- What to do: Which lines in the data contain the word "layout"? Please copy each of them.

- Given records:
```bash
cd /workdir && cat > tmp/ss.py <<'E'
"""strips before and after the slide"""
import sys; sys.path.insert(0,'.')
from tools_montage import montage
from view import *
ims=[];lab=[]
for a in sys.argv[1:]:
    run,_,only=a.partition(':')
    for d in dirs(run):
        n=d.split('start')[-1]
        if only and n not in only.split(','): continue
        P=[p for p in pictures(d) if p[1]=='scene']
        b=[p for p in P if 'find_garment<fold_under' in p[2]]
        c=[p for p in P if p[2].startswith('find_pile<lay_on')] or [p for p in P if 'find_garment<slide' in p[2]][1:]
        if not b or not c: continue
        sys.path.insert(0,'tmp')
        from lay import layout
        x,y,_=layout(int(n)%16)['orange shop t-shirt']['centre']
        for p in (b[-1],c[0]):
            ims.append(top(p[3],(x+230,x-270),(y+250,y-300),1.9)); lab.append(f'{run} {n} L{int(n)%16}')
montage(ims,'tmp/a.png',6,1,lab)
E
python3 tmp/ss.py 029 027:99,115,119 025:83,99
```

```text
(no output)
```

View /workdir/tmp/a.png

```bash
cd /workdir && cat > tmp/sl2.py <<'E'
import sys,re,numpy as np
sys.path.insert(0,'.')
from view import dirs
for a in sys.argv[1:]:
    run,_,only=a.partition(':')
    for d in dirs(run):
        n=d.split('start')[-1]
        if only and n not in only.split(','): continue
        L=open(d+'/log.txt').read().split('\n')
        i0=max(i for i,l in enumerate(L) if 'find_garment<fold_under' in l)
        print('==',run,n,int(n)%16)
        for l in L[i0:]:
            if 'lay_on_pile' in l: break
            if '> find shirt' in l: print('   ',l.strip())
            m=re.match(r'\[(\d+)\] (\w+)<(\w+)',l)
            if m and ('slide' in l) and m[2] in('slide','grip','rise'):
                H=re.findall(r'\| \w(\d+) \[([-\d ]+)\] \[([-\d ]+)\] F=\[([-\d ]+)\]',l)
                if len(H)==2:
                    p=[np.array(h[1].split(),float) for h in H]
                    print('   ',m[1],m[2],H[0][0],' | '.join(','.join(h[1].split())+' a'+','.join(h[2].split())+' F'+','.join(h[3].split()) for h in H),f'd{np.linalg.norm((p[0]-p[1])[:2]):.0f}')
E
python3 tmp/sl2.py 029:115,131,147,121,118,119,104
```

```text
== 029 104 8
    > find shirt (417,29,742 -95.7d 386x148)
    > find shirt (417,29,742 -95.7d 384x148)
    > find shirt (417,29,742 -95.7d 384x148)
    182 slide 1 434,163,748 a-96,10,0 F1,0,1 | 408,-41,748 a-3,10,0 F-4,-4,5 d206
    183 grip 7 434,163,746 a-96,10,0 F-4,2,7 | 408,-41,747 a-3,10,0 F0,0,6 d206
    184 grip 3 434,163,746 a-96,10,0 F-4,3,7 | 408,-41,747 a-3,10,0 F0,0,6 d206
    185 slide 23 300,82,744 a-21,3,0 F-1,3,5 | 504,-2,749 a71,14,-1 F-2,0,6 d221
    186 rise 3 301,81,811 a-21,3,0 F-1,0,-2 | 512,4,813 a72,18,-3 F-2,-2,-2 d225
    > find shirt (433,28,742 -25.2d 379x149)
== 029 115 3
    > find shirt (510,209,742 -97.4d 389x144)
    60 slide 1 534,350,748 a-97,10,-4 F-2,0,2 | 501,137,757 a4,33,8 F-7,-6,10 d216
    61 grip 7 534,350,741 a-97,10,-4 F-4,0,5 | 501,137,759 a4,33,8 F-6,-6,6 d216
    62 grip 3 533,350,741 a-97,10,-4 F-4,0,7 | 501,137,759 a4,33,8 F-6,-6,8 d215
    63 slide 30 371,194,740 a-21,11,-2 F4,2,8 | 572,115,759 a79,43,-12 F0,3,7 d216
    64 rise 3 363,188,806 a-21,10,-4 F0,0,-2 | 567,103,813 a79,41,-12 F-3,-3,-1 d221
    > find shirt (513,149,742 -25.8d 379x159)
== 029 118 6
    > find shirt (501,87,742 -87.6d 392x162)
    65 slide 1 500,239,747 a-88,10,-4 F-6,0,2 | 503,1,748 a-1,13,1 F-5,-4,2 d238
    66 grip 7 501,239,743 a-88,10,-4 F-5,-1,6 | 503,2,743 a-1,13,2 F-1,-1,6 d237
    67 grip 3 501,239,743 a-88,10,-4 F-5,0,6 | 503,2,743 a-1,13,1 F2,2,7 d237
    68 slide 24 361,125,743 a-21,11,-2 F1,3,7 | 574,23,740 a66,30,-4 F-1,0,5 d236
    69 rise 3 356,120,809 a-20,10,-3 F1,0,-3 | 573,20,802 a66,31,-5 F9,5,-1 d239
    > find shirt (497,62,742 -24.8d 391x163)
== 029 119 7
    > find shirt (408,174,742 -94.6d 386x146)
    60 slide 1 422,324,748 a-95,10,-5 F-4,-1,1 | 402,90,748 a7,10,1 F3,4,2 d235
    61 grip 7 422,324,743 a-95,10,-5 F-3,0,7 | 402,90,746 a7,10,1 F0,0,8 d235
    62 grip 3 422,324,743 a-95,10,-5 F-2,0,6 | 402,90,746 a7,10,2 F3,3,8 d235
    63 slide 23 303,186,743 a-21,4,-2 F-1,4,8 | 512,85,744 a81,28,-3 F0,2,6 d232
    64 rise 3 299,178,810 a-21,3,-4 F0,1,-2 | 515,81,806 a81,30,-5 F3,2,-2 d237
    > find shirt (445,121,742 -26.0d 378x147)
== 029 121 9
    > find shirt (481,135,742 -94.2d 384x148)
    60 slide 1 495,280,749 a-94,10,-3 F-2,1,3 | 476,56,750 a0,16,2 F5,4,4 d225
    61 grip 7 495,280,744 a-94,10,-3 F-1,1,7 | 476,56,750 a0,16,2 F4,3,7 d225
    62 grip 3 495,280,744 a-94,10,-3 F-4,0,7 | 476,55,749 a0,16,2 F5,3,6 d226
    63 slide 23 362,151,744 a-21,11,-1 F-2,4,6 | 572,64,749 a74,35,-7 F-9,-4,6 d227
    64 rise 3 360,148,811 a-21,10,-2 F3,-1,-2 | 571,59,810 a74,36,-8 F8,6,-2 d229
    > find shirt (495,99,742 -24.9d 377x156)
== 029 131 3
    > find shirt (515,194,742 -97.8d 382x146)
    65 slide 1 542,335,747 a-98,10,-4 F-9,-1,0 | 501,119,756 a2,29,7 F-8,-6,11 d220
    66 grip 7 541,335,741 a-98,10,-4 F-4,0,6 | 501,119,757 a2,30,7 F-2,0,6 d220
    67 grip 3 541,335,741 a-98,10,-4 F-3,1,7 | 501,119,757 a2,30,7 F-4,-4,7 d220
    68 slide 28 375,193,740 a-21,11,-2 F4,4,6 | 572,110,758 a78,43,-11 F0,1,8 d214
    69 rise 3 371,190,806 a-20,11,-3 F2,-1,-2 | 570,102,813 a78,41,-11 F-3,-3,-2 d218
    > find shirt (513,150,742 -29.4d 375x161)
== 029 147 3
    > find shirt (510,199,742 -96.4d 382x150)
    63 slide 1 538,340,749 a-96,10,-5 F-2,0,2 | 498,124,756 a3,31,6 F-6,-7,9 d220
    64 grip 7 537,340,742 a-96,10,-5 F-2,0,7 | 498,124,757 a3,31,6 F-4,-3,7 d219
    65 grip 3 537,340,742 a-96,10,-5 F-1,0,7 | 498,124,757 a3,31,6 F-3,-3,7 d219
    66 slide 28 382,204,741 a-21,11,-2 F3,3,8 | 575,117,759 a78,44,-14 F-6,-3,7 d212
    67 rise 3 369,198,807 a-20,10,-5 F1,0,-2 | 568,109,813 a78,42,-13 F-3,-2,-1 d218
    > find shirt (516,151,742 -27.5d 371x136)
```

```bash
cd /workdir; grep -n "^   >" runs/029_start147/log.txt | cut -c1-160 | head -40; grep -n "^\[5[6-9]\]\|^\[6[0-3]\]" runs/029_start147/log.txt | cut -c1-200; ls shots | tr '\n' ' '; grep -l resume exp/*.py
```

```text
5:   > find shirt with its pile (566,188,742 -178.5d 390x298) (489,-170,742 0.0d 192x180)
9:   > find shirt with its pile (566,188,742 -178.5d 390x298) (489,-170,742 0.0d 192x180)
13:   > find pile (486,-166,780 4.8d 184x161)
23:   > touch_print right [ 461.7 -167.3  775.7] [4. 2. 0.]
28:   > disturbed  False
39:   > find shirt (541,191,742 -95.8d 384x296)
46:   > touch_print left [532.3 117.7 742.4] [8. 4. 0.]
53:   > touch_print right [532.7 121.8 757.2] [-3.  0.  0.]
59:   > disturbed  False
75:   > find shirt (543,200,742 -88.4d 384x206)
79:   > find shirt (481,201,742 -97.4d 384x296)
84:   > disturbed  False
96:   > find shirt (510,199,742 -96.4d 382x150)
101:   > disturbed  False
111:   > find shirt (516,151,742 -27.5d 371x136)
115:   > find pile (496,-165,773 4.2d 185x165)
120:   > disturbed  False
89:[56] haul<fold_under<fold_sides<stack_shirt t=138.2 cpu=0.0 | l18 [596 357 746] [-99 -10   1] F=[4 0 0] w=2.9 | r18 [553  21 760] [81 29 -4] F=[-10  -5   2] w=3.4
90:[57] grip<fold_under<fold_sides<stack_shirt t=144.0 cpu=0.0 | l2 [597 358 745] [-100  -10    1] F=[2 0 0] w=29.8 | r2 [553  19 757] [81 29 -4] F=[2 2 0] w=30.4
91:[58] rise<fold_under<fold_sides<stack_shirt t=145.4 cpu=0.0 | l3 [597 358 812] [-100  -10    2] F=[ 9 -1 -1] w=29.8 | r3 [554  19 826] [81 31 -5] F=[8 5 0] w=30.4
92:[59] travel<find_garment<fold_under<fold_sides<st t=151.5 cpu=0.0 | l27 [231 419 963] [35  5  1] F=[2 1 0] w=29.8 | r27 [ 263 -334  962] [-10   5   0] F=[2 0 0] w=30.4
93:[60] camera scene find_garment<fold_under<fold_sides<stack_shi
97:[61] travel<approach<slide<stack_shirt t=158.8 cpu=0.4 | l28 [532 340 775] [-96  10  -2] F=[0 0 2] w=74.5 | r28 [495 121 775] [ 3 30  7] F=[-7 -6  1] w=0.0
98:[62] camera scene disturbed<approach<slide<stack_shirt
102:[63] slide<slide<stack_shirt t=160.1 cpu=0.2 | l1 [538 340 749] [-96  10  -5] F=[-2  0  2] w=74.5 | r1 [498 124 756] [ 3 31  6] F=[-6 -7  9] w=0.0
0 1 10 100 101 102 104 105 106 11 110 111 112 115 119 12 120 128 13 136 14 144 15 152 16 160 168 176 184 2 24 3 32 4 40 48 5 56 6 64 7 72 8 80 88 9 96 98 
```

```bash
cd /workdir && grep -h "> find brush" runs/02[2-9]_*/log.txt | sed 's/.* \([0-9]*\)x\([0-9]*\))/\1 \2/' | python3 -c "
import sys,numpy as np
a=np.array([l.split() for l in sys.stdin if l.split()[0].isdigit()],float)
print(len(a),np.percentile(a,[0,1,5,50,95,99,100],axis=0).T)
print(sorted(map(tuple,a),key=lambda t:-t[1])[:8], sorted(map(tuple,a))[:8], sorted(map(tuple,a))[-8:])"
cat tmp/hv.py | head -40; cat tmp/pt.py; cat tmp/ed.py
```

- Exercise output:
        from lay import layout
        x,y,_=layout(int(n)%16)['orange shop t-shirt']['centre']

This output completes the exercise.